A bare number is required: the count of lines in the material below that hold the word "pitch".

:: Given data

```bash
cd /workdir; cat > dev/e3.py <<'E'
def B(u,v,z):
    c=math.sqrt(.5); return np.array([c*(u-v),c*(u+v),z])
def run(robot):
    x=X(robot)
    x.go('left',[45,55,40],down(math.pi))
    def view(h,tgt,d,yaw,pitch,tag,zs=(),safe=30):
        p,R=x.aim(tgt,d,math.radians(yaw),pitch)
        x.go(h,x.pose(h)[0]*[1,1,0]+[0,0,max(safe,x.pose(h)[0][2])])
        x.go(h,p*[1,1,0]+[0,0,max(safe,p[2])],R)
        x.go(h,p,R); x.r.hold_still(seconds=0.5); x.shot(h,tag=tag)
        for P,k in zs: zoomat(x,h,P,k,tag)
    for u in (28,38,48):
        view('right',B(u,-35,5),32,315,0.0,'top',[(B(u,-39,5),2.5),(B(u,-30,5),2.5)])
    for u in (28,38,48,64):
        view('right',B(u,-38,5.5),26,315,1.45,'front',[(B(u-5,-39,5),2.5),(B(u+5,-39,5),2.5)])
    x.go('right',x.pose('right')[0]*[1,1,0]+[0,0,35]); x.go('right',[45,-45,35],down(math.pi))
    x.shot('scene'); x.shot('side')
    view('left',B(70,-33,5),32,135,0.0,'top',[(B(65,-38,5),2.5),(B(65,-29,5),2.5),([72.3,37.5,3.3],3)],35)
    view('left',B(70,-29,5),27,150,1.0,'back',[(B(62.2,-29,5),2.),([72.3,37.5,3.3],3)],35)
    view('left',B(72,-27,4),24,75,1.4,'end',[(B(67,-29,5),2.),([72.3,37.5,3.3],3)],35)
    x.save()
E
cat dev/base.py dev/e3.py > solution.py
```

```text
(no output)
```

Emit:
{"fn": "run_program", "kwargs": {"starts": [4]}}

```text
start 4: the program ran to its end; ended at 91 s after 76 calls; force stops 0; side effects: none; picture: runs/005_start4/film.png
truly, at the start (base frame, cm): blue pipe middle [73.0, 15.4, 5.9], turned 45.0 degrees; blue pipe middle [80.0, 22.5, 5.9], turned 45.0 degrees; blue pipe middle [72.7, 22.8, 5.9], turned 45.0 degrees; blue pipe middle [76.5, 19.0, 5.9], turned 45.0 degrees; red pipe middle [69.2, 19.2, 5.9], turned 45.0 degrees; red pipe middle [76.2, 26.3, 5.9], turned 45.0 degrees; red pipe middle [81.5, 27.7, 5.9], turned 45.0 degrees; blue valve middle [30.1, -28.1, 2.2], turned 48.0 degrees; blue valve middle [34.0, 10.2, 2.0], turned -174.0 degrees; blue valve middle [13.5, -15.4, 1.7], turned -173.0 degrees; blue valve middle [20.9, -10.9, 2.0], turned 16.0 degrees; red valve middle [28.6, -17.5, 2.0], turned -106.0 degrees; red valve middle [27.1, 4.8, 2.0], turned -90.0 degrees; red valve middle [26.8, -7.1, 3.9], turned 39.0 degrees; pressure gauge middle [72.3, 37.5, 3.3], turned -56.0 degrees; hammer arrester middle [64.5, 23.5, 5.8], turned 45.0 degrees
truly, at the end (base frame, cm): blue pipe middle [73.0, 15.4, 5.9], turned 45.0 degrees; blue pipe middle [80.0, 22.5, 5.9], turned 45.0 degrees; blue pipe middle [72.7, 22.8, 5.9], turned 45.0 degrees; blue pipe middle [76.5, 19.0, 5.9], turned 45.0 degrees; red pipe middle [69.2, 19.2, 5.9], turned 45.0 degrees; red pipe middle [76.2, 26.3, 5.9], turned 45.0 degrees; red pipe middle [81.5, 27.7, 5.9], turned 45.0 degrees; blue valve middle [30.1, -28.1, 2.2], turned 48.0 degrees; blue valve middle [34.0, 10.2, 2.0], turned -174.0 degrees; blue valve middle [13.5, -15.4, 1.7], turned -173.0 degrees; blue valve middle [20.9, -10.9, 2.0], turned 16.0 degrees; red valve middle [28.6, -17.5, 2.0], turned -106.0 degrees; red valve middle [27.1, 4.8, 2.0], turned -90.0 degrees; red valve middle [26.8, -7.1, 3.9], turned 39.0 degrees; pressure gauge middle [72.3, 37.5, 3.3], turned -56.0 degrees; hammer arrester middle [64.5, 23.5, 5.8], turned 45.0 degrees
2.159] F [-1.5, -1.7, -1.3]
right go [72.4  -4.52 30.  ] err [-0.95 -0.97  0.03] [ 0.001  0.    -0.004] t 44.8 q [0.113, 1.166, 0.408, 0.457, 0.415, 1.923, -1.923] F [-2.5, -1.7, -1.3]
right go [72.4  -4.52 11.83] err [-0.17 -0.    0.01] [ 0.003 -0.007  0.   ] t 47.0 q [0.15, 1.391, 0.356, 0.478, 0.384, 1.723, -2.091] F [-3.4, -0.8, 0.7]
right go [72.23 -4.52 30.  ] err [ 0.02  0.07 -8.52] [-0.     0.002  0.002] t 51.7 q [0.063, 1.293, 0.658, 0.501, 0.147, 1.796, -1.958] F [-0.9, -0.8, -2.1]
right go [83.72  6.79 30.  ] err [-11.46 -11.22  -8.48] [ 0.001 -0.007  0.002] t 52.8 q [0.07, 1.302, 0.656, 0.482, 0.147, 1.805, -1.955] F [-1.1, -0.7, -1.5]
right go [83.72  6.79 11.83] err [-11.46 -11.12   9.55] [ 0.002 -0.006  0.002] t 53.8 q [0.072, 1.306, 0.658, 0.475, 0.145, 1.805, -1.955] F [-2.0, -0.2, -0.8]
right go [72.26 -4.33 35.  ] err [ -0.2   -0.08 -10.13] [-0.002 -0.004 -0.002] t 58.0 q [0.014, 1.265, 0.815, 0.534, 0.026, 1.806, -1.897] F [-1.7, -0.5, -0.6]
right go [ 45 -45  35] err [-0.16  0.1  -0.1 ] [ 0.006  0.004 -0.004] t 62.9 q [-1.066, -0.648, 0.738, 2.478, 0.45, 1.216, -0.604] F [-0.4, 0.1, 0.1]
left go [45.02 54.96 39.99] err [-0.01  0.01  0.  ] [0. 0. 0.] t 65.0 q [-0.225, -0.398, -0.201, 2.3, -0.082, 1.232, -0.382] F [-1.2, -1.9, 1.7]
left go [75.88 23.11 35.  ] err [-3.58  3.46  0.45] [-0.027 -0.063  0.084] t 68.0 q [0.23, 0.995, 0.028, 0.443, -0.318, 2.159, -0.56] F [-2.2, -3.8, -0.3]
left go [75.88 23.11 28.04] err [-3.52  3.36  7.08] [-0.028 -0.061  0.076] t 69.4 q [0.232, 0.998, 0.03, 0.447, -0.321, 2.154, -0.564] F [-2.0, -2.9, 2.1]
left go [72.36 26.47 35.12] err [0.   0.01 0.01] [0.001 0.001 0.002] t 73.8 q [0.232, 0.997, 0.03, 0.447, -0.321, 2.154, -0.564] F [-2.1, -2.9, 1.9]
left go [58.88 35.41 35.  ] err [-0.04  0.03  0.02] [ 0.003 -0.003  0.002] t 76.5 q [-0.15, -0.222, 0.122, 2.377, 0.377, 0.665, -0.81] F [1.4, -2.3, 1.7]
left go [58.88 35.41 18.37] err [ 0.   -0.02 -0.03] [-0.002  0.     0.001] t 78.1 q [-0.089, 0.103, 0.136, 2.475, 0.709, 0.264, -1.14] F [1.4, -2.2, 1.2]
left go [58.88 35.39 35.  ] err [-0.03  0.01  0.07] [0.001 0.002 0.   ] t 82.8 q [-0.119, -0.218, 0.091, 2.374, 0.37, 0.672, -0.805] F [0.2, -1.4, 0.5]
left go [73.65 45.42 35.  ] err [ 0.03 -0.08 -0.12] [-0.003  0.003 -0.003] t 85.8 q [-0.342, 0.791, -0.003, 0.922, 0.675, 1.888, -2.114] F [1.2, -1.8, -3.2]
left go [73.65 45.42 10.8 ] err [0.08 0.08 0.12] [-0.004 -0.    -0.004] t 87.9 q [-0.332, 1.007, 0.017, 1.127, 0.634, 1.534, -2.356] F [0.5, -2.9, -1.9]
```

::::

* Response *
2